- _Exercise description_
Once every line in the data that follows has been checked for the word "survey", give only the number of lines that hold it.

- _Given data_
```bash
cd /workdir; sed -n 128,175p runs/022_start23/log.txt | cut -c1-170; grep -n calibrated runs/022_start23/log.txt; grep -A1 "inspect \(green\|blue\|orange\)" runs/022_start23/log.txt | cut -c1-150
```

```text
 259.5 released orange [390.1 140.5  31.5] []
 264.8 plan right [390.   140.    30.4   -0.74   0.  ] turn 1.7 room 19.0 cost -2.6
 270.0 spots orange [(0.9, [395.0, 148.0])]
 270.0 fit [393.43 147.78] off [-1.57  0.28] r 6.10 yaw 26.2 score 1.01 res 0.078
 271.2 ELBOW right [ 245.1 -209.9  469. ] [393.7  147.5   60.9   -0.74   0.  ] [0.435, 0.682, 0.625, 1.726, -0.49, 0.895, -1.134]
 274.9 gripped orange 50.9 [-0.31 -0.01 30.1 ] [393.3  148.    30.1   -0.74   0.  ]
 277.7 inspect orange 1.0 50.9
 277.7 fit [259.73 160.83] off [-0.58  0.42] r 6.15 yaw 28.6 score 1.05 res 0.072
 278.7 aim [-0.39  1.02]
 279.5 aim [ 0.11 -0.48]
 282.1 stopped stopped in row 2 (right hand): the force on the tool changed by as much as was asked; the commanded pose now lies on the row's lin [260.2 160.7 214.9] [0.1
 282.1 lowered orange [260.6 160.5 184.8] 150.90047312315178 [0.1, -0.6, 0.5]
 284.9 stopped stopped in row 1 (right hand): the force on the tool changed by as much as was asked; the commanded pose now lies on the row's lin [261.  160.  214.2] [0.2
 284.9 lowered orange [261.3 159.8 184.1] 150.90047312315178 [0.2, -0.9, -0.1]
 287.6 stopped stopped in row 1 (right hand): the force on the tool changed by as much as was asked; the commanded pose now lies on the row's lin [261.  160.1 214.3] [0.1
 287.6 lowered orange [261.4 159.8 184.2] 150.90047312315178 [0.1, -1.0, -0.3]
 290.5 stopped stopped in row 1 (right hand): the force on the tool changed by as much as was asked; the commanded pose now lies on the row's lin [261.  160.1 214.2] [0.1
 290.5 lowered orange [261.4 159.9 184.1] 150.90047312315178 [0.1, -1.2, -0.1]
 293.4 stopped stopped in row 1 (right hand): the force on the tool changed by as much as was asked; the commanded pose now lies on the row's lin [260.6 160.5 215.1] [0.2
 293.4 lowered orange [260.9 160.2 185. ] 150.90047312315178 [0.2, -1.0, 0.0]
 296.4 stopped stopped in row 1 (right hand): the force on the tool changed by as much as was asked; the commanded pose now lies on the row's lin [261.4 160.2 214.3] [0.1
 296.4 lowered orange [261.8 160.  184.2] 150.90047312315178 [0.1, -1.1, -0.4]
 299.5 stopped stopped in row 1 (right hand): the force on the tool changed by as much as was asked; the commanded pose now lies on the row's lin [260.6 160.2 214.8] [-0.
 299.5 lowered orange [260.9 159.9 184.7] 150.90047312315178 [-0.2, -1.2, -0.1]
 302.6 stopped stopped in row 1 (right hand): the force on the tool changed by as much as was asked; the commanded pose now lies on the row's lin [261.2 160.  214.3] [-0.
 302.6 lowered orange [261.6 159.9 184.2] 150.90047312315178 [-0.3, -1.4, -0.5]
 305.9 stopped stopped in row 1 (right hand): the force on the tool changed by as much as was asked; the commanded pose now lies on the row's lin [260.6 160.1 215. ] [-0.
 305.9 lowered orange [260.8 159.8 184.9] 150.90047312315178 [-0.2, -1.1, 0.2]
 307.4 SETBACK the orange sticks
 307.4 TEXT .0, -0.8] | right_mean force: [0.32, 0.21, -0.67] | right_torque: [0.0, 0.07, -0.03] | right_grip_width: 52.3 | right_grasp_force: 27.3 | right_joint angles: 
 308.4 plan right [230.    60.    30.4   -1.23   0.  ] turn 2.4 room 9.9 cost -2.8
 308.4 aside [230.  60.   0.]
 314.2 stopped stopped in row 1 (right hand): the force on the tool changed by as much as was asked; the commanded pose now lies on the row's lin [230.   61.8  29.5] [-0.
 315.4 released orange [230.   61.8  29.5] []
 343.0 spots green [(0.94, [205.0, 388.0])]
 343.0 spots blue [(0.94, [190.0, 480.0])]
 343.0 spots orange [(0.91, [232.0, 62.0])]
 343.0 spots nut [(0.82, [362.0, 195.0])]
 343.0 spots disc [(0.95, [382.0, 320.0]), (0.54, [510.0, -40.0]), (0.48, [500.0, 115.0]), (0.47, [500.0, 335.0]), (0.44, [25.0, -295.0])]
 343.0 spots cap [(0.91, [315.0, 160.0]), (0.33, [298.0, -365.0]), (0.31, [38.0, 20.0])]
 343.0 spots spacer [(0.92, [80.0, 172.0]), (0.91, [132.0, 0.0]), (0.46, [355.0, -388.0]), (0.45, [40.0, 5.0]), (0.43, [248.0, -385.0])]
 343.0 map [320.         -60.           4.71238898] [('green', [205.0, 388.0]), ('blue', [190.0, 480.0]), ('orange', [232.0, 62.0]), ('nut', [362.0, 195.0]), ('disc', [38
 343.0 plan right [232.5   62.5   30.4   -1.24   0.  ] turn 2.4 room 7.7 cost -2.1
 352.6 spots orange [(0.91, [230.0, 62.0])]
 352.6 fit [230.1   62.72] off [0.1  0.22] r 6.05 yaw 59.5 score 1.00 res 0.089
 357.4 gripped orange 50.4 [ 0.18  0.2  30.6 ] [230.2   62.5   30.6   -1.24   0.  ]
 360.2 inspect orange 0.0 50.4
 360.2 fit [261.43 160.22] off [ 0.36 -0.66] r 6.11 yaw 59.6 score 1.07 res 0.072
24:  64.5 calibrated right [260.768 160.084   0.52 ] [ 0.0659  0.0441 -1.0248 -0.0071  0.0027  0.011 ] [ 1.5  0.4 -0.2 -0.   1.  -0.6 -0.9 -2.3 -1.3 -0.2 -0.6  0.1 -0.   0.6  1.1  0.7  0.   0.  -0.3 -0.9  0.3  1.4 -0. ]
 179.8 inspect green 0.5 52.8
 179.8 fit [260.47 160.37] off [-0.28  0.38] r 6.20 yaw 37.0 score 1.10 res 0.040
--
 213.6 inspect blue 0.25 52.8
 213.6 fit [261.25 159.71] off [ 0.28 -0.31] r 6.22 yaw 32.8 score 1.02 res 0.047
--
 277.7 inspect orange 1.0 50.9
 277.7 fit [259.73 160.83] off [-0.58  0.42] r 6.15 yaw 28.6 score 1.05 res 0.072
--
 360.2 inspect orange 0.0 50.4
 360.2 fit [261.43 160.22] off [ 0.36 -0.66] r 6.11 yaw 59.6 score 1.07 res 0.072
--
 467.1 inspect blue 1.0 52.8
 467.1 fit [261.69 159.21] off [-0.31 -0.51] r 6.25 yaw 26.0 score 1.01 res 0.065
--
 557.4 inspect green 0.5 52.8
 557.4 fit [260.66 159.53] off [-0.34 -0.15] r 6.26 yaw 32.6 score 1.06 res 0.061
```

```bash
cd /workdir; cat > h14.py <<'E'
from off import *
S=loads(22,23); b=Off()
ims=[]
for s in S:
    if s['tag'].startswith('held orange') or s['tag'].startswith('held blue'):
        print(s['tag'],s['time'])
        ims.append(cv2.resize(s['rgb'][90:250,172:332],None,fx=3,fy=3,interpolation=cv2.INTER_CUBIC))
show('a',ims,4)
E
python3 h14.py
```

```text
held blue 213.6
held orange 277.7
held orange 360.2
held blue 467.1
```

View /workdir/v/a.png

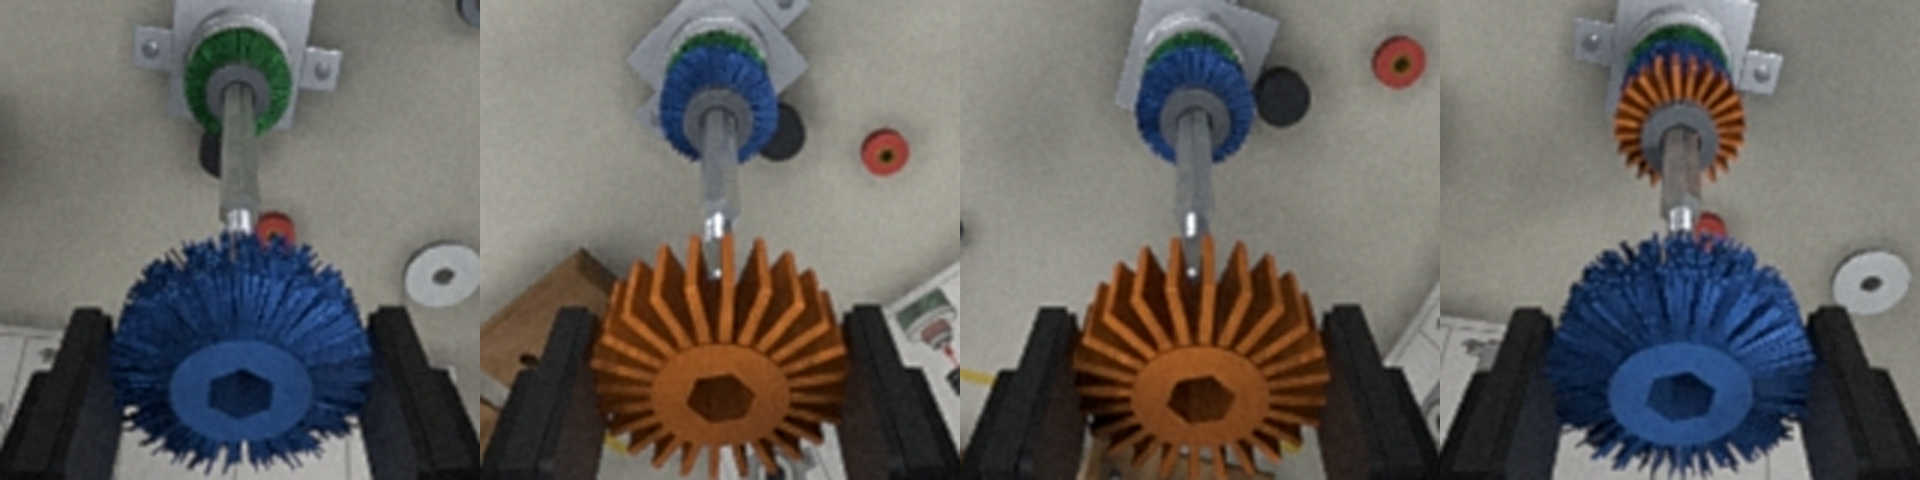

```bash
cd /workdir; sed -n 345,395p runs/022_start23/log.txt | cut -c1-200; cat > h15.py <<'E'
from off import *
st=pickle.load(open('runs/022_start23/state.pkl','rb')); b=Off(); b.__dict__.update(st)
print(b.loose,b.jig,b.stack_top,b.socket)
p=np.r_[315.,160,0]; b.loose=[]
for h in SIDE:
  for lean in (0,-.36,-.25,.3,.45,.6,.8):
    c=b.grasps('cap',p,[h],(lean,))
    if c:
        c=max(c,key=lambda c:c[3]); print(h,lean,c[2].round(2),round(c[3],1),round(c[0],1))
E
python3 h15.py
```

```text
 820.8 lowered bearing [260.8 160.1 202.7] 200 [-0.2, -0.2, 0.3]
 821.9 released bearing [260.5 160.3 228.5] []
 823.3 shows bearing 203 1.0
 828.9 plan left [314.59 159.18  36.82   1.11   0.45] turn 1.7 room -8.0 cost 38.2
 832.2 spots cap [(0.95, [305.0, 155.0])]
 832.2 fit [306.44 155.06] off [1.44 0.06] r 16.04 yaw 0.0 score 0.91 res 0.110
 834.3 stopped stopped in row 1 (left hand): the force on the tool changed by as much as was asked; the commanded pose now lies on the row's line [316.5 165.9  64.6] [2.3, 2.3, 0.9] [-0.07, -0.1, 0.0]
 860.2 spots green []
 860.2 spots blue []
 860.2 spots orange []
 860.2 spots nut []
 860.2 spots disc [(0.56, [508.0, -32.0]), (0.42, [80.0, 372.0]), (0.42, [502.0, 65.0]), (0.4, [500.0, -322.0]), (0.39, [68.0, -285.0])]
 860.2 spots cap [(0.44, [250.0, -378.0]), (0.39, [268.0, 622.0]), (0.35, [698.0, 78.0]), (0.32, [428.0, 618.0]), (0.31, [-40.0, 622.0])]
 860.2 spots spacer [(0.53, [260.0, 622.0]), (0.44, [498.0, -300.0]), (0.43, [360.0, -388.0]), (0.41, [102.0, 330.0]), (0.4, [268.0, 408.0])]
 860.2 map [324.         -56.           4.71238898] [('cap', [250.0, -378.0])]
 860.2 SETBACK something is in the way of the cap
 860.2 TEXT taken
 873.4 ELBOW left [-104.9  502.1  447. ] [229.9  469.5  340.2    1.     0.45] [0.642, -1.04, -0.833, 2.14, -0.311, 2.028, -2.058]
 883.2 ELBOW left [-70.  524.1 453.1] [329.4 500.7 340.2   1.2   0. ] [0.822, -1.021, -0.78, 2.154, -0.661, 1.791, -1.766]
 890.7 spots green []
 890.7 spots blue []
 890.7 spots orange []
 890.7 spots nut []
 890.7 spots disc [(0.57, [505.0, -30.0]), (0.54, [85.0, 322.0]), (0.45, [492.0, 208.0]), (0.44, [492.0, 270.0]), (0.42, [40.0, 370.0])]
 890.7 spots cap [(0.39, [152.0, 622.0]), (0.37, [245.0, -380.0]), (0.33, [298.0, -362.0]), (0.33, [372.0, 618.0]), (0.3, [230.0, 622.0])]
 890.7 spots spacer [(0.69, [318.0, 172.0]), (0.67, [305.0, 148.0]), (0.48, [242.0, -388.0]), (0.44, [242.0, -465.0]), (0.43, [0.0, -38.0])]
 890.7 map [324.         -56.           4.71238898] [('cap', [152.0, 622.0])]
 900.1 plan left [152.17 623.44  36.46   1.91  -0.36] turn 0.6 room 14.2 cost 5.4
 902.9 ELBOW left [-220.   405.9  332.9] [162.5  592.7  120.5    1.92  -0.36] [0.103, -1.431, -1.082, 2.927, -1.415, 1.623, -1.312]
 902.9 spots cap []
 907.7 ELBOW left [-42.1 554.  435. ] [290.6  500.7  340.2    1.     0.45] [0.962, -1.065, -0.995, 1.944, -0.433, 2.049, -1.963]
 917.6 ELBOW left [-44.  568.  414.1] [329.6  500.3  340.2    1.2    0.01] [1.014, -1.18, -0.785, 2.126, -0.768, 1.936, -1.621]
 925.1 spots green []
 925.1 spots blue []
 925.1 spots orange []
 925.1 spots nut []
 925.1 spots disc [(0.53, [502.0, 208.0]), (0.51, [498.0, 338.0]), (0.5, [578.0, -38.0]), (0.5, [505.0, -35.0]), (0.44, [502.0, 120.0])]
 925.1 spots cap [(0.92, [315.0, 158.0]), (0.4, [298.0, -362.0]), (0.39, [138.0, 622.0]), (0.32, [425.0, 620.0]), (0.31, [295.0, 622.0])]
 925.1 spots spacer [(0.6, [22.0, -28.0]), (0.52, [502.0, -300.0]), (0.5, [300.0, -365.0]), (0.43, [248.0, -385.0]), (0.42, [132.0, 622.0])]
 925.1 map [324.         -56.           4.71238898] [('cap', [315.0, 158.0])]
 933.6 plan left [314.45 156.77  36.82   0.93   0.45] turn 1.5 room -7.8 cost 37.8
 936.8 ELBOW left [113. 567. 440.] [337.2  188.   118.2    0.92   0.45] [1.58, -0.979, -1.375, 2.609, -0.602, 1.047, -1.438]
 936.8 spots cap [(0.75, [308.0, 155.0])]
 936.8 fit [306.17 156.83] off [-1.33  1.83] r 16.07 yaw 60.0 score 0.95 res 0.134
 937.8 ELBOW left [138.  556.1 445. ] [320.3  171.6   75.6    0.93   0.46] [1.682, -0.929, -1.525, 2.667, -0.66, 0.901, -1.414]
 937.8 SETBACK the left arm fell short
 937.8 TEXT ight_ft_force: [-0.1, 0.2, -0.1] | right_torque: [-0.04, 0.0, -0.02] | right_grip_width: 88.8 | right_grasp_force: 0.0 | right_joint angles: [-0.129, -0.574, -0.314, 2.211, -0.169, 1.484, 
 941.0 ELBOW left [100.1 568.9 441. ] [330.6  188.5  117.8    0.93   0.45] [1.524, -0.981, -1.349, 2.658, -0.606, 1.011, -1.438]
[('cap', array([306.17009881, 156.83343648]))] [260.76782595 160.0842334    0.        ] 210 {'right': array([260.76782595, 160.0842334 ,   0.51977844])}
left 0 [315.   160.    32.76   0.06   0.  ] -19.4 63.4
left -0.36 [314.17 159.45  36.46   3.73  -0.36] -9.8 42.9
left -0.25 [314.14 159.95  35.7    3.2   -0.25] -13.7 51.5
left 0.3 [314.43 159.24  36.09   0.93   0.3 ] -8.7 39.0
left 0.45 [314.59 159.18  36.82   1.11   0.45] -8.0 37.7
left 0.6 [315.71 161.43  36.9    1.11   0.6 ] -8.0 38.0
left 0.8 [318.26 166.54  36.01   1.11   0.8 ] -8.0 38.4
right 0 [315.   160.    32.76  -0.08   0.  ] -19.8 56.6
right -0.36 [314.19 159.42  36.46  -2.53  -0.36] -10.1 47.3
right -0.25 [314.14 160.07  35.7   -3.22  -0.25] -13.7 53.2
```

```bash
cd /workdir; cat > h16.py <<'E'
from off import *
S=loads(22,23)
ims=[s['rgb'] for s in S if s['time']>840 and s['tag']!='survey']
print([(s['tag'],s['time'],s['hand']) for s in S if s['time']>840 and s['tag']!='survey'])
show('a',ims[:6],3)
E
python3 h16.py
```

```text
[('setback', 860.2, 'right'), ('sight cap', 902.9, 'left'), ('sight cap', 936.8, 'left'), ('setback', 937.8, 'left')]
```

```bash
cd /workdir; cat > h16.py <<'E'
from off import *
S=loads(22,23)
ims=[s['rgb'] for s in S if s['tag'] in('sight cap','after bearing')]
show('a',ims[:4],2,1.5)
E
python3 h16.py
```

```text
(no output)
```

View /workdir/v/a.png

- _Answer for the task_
2